Kering reported first-quarter revenue of €4.8 billion on Wednesday, missing analyst estimates by 9.2% and marking its steepest Gulf-region decline since the Arab Spring. LVMH and Hermès followed within hours, each citing geopolitical tensions across the Middle East as the primary drag on what had been their fastest-growing region through 2025. Combined, the three houses recorded an estimated $2.1 billion shortfall in Gulf-attributed sales compared to consensus, with Dubai and Abu Dhabi mall traffic down 22% and 18% respectively since late March.
The synchronization matters. Kering's Gucci and Saint Laurent lines saw Middle East comparable-store sales fall 31% year-over-year, while LVMH's Louis Vuitton and Dior recorded declines of 26% and 29%. Hermès, historically insulated by waitlist dynamics, reported a 14% drop in Gulf foot traffic and a 19% decline in tourism-linked purchases at its Paris and Milan flagships — the first time Iranian escalation has visibly dented Birkin demand in Europe. Analysts at Jefferies noted that Gulf nationals accounted for roughly 38% of Hermès European revenue in 2025, up from 29% in 2023, making the house newly vulnerable to regional risk.
The miss extends beyond direct Gulf sales. European cities that rely on Middle Eastern tourism — Paris, London, Milan — saw luxury spending by Gulf visitors contract 41% in March alone, according to data from Global Blue. Kering's CFO disclosed that its Watches & Jewelry division, heavily dependent on Gulf wholesale partners, recorded inventory builds of €340 million as retailers in Dubai and Doha delayed spring orders. LVMH's Selective Retailing segment, which includes Sephora and DFS, posted a 17% revenue decline, with Middle East duty-free locations accounting for 63% of the drop. The Iran conflict, now in its seventh week, has reduced commercial flight frequency into the Gulf by 28%, cutting the throughput that sustained duty-free growth since 2021.

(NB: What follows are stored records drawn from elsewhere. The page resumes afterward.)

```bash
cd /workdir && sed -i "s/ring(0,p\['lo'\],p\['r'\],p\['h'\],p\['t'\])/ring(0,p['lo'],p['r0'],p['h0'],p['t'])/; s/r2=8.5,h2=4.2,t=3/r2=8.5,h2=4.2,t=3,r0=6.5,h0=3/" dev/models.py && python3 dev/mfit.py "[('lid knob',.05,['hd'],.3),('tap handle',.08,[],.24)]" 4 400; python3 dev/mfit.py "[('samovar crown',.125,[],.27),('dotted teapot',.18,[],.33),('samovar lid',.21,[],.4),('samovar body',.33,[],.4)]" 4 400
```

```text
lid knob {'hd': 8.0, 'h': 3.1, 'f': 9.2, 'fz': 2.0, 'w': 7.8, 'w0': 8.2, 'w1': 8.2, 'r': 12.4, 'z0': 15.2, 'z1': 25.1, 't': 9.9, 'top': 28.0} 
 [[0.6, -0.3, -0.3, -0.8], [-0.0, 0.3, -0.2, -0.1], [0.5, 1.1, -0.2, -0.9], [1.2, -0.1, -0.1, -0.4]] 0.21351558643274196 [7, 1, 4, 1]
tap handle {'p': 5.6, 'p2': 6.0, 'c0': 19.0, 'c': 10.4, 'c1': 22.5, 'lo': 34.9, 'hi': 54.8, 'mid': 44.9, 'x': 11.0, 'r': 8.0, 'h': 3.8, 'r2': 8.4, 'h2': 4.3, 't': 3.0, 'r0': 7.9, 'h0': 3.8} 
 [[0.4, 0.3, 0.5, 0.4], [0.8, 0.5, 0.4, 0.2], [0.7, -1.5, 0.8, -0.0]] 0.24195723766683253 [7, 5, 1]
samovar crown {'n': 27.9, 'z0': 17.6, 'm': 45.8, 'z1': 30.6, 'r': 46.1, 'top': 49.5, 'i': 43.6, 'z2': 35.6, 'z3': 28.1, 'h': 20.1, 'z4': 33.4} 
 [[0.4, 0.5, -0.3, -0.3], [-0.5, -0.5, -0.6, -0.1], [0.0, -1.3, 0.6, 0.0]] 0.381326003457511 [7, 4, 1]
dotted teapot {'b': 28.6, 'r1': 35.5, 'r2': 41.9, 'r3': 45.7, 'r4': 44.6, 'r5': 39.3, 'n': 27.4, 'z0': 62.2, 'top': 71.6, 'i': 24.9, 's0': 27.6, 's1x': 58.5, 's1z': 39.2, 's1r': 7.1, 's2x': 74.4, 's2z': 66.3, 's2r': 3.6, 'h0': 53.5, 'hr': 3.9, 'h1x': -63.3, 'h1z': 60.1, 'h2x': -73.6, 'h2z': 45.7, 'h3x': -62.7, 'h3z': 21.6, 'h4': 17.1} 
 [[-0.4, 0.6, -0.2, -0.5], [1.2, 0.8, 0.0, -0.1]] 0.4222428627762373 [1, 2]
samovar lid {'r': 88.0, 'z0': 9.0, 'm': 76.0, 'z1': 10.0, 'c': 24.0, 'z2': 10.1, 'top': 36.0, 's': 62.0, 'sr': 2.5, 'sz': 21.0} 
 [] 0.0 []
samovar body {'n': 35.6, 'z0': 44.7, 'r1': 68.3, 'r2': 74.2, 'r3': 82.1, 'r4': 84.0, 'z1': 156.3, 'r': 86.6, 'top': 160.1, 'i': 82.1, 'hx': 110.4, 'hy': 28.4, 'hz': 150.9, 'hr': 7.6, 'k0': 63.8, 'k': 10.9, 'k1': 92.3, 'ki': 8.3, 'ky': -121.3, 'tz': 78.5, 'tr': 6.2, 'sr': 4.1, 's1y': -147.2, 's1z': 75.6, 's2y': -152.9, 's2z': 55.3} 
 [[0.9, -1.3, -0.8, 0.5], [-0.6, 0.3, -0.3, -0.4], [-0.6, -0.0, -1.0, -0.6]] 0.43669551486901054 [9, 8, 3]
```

Operators and allocators should track three vectors through Q2. First, whether Gulf retail foot traffic stabilizes by mid-May, when Ramadan travel typically rebounds; early April data suggests no recovery yet. Second, inventory positioning at European flagships — if Gulf tourists do not return by June, markdown pressure will appear in August earnings calls. Third, watch Chinese consumer response; if Gulf nationals redirect luxury spending to Hong Kong or Singapore, those markets may see 8-12% upticks in May sales data, partially offsetting European declines. Credit Suisse estimates that a prolonged conflict could shave €1.4 billion from combined annual revenue if Gulf demand remains suppressed through Q3.
Hermès closed down 6.8% in Paris trading, Kering fell 7.2%, and LVMH dropped 5.4%, erasing €18.3 billion in combined market value. The sector had priced in China risk and US tariff exposure, but not a simultaneous freeze in the Gulf, which contributed 19% of European luxury revenue in 2025. The next earnings tell will be Richemont on May 16, whose Cartier and Van Cleef & Arpels lines derive 24% of sales from Middle Eastern buyers.
The takeaway
Three houses missed Q1 targets by a combined **$2.1B** as Iran conflict cut Gulf foot traffic **18-22%** and froze European tourism spending.